Da análise e reflexão que sobre o que dos presentes autos consta, assim como do que agora vem alegado, e ressalvado o devido respeito pro outro entendimento, cremos que não se pode reconhecer razão à ora recorrente.
Vejamos.
No seu Acórdão, e aderindo ao douto Parecer do Ministério Público, assim ponderou o Tribunal de Segunda Instância:
“(…)
O acto praticado pela Entidade Recorrida que negou provimento ao recurso hierárquico do indeferimento do pedido de renovação da autorização de residência temporária da Recorrente na RAEM que é impugnado nos presentes autos de recurso contencioso, fundou-se na aplicação subsidiária, por força do artigo 23.º do Regulamento Administrativo n.º 3/2005 (segundo esta norma, «é subsidiariamente aplicável aos interessados que requeiram autorização de residência temporária nos termos do presente diploma o regime geral de entrada, permanência e fixação de residência na Região Administrativa Especial de Macau»), da norma do n.º 3 do artigo 9.º da Lei n.º 4/2003 (cujo teor é o seguinte: «a residência habitual do interessado na RAEM é condição da manutenção da autorização de residência») e do n.º 2 do artigo 22.º do Regulamento Administrativo n.º 5/2003 (de acordo com o qual, «a renovação da autorização depende da verificação dos pressupostos e requisitos previstos na lei de princípios e no presente regulamento»), em vigor à data da prática do acto que foi objecto de recurso hierárquico, em virtude de Administração ter considerado que a Recorrente não tinha residência habitual na RAEM.
(ii.)
(ii.1.)
No essencial, a Recorrente imputa ao acto recorrido a violação do princípio da boa fé.
Sem razão, parece-nos.
Desde logo, porque a Administração actuou no exercício de um poder vinculado. Na verdade, no âmbito da aplicação subsidiária da Lei n.º 4/2003 e do Regulamento Administrativo n.º 5/2003, sempre se entendeu que, tanto no que que concerne à declaração de caducidade, como no que tange ao indeferimento do pedido de renovação da autorização de residência temporária, a Administração não dispunha de qualquer margem de decisão discricionária acaso se demonstrasse a inverificação dos respectivos pressupostos. Significa isto que, uma vez assente que o interessado nunca teve ou deixou de ter residência habitual em Macau, não restará à Administração senão indeferir o pedido de renovação da autorização de residência temporária, pelas mesmas razões que a vinculariam a declarar a caducidade do acto autorizativo. A prática desse acto, não pode, pois, ser neutralizada pela invocação do princípio da boa fé, uma vez que este constitui um limite da margem de livre decisão administrativa. Tal princípio, apenas pode bloquear a adopção de uma conduta administrativa incompatível com a confiança suscitada na medida em que tal conduta se encontre naquele espaço de livre decisão.
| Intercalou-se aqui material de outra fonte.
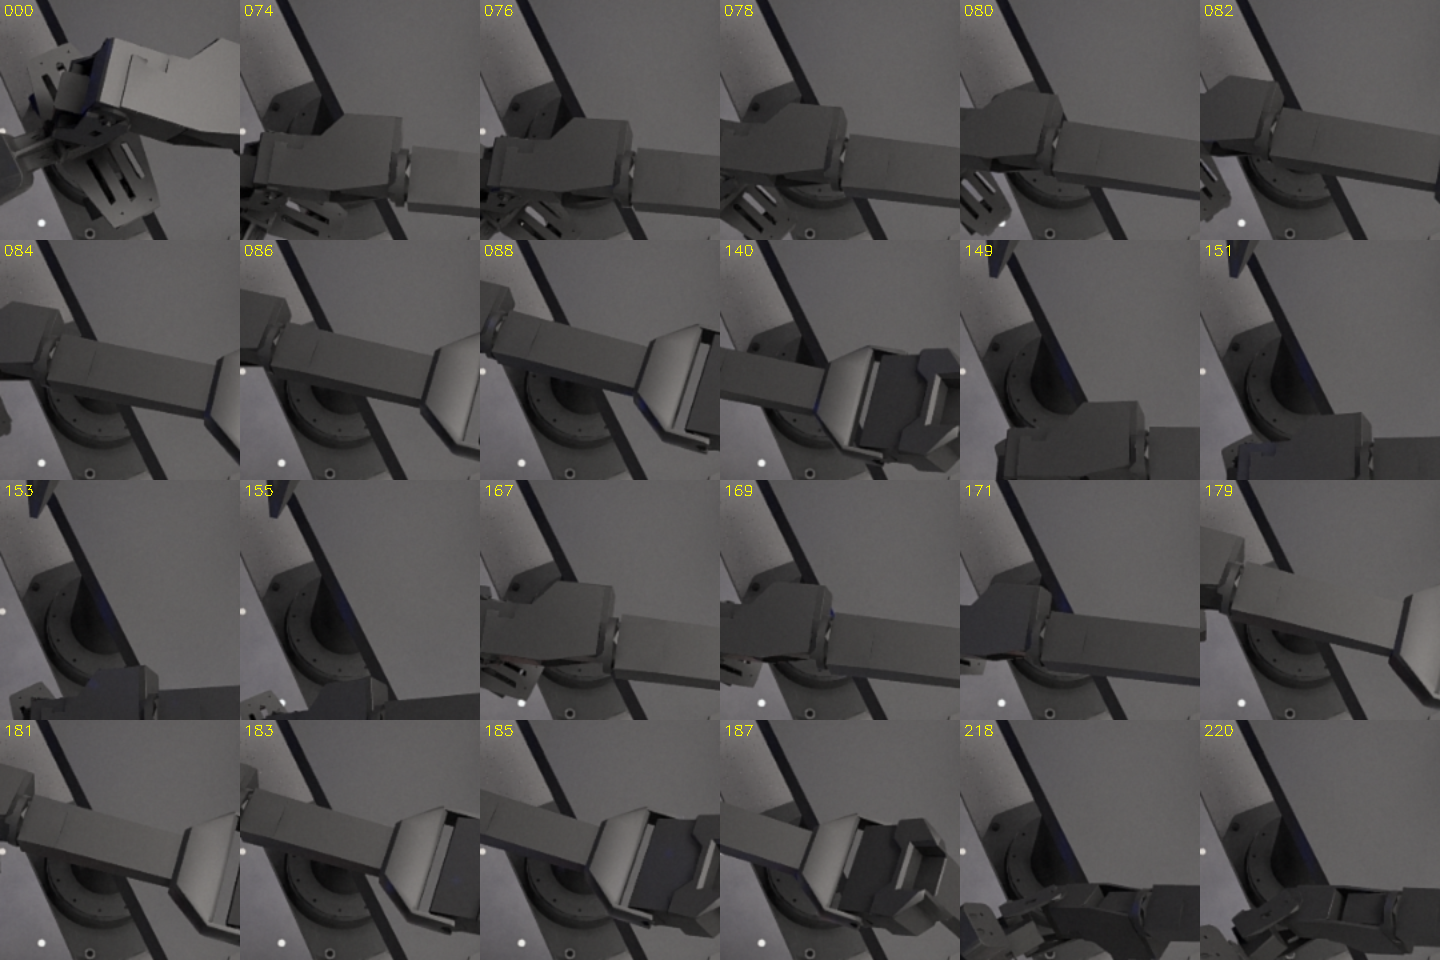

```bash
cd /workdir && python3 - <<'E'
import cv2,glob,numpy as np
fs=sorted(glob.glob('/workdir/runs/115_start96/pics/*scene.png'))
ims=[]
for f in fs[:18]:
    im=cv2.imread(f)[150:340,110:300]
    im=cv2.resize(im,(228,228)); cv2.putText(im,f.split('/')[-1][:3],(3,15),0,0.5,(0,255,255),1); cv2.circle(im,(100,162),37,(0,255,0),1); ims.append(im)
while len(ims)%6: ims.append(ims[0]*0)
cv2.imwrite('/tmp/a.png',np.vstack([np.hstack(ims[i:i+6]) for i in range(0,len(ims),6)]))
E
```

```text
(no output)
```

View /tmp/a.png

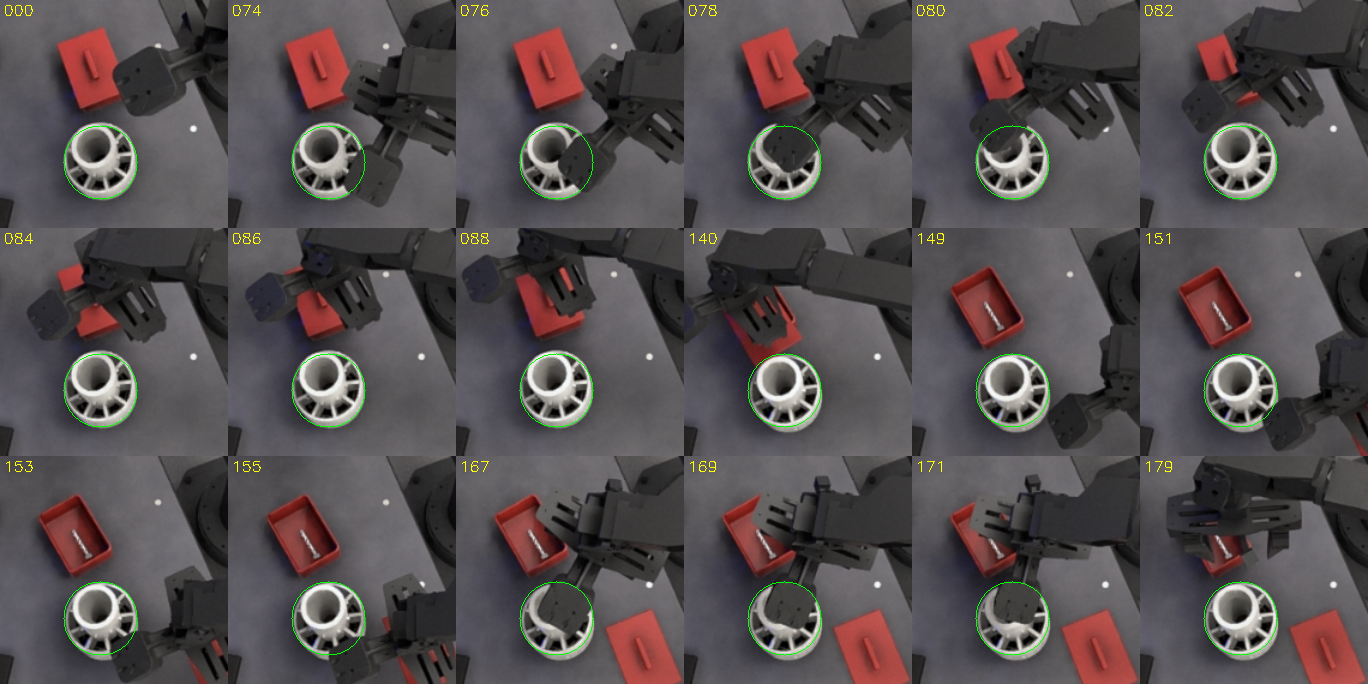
Sem prejuízo, sempre diremos, em todo o caso, que, em nosso modesto entender, a violação do princípio da boa fé, na dimensão da protecção da confiança, que é aquela que aqui está em causa, e que encontra assento na norma do artigo 8.º do Código do Procedimento Administrativo (CPA), no caso, não ocorre. Pelo seguinte.
Como se sabe, a operatividade do mencionado princípio depende de diversos pressupostos, a saber: a conduta de um sujeito criadora de confiança, sem violação de deveres de cuidado que ao caso caibam; uma situação, justificada objectivamente, de confiança baseada em elementos do caso que lhe atribuam razoabilidade; um investimento de confiança consistente no sujeito confiante ter assentado actividades jurídicas claras sobre as expectativas criadas, um nexo de causalidade entre a actuação geradora de confiança e a situação de confiança, por um lado e entre a situação de confiança e o investimento de confiança, por outro e a frustração da confiança por parte do sujeito jurídico que a criou (na jurisprudência comparada, a título exemplificativo, o acórdão do Supremo Tribunal Administrativo de 21.09.2011, processo n.º 753/11, disponível para consulta em linha e na doutrina, MARCELO REBELO DE SOUSA/ANDRÉ SALGADO DE MATOS, Direito Administrativo Geral, Tomo I, 3.ª edição, Lisboa, 2008, pp. 222-223 e ainda, em termos não inteiramente coincidentes, PEDRO MONIZ LOPES, Princípio da Boa fé e Decisão Administrativa, Coimbra, 2011, pp. 279-286).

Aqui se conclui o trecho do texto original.